The syntax values are: critical(1), major(2), minor(3), info(4)
•Alarm description text—Specifies a readable message describing the alarm.
•Alarm type—Identifies the type of alarm that is generated. An arbitrary integer value that uniquely identifies an event relative to a physical entity in the Cisco 7200 router. Values 0 through 255.
Table 3-9 lists the alarm descriptions and severity levels for the Cisco 7200 router physical entity, the 6-port clear channel T3 (DS3) card.
Table 3-10 lists the alarm descriptions and severity levels for the Cisco 7200 router physical entities, Gigabit Ethernet and Fast Ethernet port adapter cards.
Table 3-11 lists the alarm descriptions and severity levels for the Cisco 7200 router physical entities, 1 and 2-Port OC-3/STM-1 and 1-Port OC-3c/STM-1 POS port adapters.
Table 3-12 lists the alarm descriptions and severity levels for the Cisco 7200 router physical entities, 1-Port ATM OC-3/STM-1 port adapter.
Table 3-13 lists the alarm descriptions and severity levels for the Cisco 7200 router physical entities, 1-port enhanced ATM T3, and E3 port adapters.
The CISCO-ENTITY-ASSET-MIB provides asset tracking information for the physical components in the ENTITY-MIB (RFC 2737) entPhysicalTable. This MIB is applicable to all line and processor cards.
The ceAssetTable contains an entry (ceAssetEntry) for each physical component on the router. Each entry provides information about the component, such as its orderable part number, serial number, hardware revision, manufacturing assembly number, and manufacturing revision.
Program most physical components with a standard Cisco generic ID PROM value that specifies asset information for the component.
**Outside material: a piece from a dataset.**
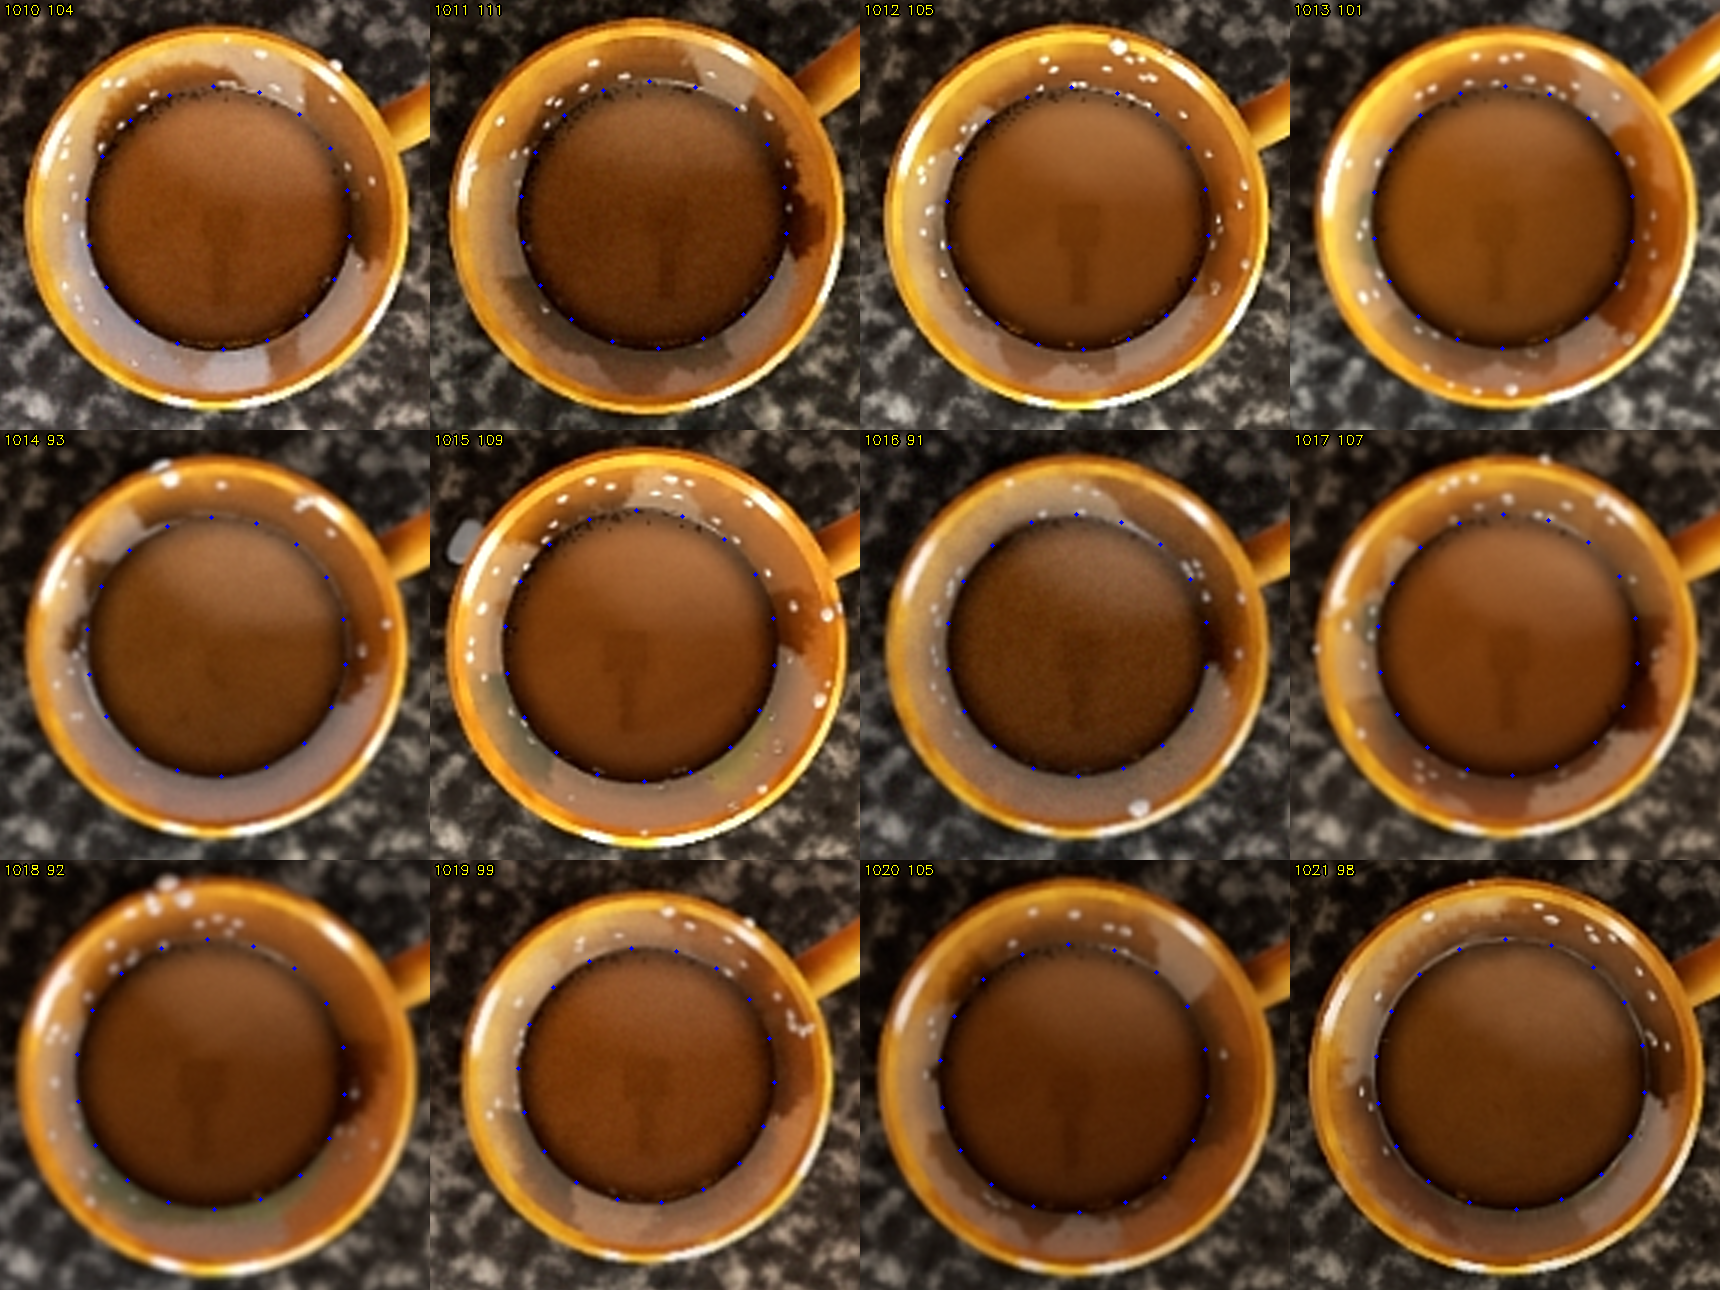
If possible, the MIB accesses the component's ID PROM information.
The CISCO-ENTITY-ASSET-MIB contains two object groups:
•ceAssetGroupRev1—The collection of objects which are used to describe and monitor asset-related extension data of ENTITY-MIB (RFC 2737) entPhysicalTable items.
•ceAssetEntityGroup—The ceAssetEntityGroup duplicates the objects in entPhysicalTable of the ENTITY-MIB (RFC 2737).
Table 3-14 lists the constraints that the Cisco 7200 router places on objects in the CISCO-ENTITY-ASSET-MIB. For detailed definitions of MIB objects, see the MIB.
The CISCO-ENTITY-EXT-MIB contains extensions for the processor modules listed in the ENTITY-MIB entPhysicalTable. A processor module is any physical entity that has a CPU, RAM, and NVRAM, and can load a boot image and save a configuration. The extensions in this MIB provide information such as RAM and NVRAM sizes, configuration register settings, and bootload image names for each processor module.
The CISCO-ENTITY-EXT-MIB contains two tables:
•The ceExtPhysicalProcessorTable table contains information related to processor RAM and NVRAM sizes (total and used).
•The ceExtConfigRegTable table contains information related to configuration register settings and boot images.
Table 3-15 lists the constraints that the Cisco 7200 router places on objects in the CISCO-ENTITY-EXT-MIB. For detailed definitions of MIB objects, see the MIB. Any objects not listed in this table are implemented as defined in this MIB.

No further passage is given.